Verwaltungsgericht Hannover
Beschl. v. 30.07.1996, Az.: 10 B 4000/96

Qualifizierung der "Chaos-Tage" in Hannover als Versammlung i.S.d. Art. 8 GG; Interessenabwägung bei einer Entscheidung nach § 80 Abs. 5 Verwaltungsgerichtsordnung (VwGO); Verbot einer Versammlung; Hinreichende Bestimmtheit einer Verbotsverfügung

Bibliographie

Gericht
VG Hannover
Datum
30.07.1996
Aktenzeichen
10 B 4000/96
Entscheidungsform
Beschluss
Referenz
WKRS 1996, 24360
Entscheidungsname
[keine Angabe]
ECLI
ECLI:DE:VGHANNO:1996:0730.10B4000.96.0A

Fundstellen

  • Kriminalistik 1997, 792
  • NVwZ-RR 1997, 622-623 (Volltext mit red.

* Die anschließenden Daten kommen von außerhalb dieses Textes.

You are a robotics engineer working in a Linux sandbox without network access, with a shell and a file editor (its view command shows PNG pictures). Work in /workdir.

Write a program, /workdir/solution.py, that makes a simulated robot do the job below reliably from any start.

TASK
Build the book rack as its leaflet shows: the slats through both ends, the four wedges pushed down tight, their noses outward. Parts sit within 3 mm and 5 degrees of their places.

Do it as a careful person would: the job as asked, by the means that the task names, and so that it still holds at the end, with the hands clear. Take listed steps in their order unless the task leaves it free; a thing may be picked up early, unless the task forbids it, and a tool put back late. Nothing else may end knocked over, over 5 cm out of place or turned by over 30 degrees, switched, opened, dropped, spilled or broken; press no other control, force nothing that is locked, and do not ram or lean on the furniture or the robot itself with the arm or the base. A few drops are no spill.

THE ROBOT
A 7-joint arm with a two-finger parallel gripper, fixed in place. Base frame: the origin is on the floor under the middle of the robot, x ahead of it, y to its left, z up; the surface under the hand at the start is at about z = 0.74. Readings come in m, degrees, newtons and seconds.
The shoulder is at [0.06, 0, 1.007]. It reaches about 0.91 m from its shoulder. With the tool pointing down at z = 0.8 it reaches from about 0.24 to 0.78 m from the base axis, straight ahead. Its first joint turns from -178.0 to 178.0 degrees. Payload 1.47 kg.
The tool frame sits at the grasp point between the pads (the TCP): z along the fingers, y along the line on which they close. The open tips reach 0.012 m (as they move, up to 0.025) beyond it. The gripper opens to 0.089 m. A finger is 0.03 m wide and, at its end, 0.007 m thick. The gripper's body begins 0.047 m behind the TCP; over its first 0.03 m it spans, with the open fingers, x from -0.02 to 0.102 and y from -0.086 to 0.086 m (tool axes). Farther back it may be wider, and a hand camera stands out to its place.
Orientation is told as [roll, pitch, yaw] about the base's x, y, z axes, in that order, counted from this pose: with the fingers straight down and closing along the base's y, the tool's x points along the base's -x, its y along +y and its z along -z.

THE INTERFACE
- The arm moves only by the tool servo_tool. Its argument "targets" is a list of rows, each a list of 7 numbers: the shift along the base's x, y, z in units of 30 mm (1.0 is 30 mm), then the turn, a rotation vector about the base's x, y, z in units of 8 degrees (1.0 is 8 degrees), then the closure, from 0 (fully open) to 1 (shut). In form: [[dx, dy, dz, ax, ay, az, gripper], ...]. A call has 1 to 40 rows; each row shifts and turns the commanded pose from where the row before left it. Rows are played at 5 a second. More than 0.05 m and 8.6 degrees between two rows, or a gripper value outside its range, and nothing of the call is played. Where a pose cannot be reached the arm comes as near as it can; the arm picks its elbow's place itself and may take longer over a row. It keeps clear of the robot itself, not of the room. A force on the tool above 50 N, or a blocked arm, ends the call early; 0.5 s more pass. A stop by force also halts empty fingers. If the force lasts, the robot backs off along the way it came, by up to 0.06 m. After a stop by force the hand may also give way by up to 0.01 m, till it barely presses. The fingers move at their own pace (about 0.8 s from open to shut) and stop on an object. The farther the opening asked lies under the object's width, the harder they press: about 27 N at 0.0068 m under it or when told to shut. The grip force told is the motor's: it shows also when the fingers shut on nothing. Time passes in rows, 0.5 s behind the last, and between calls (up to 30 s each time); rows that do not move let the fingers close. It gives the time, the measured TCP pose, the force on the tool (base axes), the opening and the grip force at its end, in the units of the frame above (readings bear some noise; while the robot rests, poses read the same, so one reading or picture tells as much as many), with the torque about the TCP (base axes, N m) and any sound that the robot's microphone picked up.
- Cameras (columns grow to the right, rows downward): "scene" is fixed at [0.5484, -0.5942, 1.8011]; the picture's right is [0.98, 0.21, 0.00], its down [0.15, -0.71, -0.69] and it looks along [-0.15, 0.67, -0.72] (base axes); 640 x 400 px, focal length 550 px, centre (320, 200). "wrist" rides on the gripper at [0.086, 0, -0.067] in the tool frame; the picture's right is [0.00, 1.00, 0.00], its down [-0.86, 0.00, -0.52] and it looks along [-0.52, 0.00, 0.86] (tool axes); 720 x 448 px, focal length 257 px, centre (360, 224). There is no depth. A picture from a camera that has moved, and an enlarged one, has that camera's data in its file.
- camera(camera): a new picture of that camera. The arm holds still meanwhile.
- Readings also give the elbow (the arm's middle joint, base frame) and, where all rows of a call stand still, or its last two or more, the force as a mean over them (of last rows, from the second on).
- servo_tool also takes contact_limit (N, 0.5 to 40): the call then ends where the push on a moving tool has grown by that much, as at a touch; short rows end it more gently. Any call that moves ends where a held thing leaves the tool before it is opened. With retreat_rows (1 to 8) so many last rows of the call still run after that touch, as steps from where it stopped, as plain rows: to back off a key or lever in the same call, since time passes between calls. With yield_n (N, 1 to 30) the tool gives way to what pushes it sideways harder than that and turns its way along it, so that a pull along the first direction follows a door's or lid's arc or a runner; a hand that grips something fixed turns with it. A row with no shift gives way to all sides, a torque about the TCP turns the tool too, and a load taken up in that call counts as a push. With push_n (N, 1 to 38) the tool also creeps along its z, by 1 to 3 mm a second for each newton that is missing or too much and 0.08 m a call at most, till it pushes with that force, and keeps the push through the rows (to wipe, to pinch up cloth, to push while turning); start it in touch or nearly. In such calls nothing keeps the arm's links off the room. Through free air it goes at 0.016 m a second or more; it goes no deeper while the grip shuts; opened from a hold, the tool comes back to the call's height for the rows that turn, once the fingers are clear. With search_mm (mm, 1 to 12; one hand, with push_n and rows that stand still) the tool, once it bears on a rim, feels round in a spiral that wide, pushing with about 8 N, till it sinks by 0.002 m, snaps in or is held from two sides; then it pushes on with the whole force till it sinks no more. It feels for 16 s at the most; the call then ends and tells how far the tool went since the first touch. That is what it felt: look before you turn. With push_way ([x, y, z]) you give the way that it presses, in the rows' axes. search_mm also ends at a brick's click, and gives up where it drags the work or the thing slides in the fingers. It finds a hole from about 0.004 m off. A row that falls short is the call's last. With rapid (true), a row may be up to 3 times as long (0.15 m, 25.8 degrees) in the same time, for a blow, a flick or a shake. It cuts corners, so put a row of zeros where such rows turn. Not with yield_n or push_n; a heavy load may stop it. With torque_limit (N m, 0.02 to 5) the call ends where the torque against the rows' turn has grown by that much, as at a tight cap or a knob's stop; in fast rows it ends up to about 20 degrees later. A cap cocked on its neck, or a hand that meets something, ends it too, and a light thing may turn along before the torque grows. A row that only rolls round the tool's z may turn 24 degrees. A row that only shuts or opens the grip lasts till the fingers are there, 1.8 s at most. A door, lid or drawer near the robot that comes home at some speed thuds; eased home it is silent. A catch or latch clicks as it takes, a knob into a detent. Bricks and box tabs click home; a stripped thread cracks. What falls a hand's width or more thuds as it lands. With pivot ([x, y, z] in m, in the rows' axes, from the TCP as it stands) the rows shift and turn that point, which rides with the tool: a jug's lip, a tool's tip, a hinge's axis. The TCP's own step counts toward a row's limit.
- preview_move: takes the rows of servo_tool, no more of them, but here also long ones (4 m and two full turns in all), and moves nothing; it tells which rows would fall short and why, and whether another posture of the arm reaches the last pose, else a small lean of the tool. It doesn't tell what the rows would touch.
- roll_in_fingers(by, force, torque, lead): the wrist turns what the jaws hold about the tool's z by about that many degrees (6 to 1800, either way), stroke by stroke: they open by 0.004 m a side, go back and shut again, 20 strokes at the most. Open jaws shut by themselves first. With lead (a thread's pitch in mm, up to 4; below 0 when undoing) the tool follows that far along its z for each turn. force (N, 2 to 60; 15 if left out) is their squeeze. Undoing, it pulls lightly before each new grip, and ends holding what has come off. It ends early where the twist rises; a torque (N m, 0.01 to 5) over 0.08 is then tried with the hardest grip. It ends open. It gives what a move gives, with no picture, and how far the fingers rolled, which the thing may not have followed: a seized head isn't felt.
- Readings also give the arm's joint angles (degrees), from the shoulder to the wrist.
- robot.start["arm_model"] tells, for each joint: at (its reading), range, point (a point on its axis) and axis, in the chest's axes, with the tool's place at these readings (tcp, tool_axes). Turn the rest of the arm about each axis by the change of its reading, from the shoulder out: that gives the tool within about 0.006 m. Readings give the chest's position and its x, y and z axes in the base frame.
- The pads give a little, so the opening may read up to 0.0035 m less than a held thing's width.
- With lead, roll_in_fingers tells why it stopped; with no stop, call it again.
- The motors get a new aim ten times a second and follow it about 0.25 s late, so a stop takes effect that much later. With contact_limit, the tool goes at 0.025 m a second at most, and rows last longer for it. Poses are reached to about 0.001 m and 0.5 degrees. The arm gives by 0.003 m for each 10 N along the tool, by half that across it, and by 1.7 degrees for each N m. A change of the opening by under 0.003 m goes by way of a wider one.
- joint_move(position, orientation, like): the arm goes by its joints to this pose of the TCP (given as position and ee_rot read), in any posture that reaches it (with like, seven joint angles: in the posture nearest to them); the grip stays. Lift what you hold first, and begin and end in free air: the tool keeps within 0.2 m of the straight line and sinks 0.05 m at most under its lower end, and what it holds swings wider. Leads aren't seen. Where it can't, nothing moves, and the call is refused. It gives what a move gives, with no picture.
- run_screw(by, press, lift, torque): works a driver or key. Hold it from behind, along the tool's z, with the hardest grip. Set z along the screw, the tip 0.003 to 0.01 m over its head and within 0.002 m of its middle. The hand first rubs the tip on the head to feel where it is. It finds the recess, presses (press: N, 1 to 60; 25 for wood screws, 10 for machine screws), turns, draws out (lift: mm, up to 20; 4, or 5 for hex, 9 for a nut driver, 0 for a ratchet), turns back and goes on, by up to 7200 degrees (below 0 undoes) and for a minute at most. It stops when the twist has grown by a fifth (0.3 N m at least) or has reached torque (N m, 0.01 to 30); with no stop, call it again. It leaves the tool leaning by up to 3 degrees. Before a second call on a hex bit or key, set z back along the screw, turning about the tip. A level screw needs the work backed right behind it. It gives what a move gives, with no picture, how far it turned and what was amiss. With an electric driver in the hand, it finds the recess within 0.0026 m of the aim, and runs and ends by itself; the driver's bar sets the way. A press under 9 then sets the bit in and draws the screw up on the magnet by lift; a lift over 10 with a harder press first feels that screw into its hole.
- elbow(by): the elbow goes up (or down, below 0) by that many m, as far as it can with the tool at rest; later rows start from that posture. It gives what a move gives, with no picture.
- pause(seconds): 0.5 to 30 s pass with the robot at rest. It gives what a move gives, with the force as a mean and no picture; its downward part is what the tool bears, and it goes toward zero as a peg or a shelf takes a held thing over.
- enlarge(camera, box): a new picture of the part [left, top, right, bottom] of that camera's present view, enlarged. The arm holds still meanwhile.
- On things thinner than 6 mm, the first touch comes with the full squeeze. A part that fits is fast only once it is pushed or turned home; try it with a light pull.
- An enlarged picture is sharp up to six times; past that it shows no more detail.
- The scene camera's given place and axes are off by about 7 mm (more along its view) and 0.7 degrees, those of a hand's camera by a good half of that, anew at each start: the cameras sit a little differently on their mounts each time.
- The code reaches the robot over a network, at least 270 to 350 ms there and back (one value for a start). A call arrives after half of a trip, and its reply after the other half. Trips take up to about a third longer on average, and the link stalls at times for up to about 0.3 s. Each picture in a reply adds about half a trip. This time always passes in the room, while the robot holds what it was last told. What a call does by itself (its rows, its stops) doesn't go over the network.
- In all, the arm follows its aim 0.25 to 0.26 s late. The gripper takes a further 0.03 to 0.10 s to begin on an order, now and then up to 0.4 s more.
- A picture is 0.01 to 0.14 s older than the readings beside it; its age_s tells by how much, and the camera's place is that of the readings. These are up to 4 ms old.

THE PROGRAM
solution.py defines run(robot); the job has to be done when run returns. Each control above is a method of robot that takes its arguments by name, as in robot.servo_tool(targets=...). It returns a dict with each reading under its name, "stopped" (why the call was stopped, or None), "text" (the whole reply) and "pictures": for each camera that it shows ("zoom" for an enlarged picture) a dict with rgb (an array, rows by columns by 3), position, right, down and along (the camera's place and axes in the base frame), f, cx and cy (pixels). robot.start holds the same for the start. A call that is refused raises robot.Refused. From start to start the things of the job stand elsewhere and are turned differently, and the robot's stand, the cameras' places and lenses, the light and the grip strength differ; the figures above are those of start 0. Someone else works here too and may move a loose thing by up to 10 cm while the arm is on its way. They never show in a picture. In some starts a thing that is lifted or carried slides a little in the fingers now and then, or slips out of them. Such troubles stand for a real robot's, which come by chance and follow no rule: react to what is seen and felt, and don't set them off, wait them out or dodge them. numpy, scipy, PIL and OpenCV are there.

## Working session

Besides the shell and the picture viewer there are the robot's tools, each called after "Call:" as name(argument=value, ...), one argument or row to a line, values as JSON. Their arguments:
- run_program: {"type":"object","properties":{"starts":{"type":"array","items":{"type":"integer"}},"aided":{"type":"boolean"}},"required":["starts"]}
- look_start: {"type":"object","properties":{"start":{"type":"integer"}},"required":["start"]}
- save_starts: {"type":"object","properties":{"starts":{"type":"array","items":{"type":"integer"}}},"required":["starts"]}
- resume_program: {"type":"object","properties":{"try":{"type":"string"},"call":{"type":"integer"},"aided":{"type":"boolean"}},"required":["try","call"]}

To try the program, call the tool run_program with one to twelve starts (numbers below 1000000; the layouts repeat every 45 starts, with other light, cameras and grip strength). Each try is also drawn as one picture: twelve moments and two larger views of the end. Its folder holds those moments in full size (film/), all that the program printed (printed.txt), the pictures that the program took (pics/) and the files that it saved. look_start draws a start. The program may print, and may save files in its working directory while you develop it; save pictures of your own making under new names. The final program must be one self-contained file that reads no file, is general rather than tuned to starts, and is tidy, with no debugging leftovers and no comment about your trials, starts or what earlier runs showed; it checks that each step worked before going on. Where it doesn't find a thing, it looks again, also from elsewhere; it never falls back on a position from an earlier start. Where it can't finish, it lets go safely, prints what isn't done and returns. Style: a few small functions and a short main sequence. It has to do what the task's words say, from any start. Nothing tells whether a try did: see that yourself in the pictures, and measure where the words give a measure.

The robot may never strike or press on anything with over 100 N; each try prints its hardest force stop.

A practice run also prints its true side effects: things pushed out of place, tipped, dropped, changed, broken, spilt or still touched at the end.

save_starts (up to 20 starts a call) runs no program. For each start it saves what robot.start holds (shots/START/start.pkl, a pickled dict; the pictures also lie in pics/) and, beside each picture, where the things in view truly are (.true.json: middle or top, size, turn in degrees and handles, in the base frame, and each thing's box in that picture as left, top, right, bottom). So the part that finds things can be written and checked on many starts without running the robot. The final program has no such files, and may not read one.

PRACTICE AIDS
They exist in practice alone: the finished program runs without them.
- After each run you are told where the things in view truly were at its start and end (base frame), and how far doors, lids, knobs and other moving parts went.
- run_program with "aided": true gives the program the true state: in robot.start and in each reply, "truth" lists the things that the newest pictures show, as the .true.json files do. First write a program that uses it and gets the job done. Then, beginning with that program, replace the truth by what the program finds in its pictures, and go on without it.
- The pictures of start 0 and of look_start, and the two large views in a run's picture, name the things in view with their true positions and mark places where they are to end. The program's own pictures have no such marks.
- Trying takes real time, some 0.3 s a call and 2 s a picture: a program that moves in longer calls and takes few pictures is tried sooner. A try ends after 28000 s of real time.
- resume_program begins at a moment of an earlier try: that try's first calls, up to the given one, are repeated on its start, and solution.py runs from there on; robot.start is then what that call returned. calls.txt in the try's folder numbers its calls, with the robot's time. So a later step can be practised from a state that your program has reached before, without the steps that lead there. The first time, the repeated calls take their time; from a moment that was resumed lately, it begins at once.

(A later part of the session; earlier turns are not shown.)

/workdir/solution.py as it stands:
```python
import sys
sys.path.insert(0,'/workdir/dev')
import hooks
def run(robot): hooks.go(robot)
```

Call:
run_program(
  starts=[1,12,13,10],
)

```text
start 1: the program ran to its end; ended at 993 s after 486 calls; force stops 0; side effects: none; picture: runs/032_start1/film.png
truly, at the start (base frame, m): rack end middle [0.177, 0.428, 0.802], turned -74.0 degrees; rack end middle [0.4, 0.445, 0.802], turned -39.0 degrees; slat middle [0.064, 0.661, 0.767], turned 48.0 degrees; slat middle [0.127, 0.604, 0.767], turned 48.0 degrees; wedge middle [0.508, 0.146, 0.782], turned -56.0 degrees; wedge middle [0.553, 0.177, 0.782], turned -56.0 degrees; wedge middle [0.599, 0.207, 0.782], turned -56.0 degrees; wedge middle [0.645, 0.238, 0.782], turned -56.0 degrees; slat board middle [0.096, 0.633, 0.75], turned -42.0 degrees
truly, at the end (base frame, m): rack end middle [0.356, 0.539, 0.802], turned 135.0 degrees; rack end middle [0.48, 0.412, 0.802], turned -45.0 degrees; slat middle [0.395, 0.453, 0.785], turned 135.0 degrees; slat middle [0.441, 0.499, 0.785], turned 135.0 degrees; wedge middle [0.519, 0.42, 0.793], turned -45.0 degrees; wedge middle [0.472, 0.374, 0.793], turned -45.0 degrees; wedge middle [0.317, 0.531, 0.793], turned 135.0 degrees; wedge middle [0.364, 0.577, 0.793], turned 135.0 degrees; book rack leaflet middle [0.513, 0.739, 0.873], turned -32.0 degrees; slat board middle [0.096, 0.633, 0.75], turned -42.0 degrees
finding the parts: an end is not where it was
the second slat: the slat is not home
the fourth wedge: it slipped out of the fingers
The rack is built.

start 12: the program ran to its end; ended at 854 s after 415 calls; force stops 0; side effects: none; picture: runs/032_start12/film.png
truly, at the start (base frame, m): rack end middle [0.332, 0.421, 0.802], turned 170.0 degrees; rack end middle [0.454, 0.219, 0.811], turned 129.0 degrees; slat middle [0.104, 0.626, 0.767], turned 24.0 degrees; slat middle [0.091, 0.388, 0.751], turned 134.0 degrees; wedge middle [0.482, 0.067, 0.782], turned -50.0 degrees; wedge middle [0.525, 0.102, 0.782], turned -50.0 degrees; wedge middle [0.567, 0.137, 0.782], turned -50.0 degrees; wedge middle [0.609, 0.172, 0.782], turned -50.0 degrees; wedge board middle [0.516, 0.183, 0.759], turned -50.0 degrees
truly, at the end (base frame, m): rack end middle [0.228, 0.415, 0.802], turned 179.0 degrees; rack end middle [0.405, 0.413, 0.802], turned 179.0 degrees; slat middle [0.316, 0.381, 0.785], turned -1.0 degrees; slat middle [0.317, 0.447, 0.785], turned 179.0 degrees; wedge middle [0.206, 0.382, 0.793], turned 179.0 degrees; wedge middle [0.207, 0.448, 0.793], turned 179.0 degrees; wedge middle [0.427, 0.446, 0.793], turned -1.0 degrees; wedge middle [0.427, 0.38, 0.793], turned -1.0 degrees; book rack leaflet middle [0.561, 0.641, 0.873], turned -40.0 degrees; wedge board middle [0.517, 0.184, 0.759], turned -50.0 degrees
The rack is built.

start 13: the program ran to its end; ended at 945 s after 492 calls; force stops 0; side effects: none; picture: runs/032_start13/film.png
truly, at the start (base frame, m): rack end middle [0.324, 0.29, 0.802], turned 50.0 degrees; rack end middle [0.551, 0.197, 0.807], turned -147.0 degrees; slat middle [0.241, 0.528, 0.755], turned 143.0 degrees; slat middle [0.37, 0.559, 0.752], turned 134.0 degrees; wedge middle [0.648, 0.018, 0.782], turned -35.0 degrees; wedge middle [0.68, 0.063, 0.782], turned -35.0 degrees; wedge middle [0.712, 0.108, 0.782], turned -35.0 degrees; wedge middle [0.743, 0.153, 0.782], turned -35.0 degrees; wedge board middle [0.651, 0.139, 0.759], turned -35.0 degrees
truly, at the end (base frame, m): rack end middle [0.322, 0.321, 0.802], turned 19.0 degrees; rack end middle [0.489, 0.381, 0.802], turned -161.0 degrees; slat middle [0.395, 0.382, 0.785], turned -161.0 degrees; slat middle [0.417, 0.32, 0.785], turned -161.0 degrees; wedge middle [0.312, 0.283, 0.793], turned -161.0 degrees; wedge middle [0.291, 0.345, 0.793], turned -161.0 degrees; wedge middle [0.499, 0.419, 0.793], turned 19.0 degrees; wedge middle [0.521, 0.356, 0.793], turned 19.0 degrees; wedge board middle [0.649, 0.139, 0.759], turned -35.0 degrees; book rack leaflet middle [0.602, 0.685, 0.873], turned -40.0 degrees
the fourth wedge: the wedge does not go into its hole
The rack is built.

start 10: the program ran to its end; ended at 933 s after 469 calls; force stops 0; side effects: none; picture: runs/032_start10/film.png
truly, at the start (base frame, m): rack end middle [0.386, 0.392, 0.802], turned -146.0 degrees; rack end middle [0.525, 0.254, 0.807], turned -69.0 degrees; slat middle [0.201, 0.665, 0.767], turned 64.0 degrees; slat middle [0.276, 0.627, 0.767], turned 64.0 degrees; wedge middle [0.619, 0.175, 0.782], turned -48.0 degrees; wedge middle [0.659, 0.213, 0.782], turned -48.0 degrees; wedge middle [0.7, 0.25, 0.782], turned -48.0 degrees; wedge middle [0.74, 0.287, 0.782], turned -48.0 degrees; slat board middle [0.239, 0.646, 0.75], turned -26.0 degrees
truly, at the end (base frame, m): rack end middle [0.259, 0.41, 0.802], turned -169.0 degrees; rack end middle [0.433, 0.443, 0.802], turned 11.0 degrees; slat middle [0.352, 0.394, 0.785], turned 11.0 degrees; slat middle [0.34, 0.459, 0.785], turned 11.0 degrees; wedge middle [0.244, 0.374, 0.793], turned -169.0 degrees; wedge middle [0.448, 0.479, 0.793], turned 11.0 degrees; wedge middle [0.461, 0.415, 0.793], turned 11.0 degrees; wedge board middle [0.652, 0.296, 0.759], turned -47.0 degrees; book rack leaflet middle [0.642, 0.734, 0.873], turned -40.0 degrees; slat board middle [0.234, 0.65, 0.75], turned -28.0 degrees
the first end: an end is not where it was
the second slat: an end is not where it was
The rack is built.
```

LS)

Verfahrensgegenstand

Antrag nach § 80 Abs. 5 VwGO

Das Verwaltungsgericht Hannover - 10. Kammer Hannover - hat
am 30.07.1996
beschlossen:

Tenor:

  1. 1.

    Der Antrag von Herrn ... .

    Prozeßbevollmächtigte: Rechtsanwälte ...

    ihn zu dem Verfahren beizuladen, wird abgelehnt.

  2. 2.

    Der Antrag der Antragsteller, die aufschiebende Wirkung ihrer Widersprüche gegen die Verbotsverfügung der Antragsgegnerin vom 27.06.1996 wiederherzustellen, wird abgelehnt.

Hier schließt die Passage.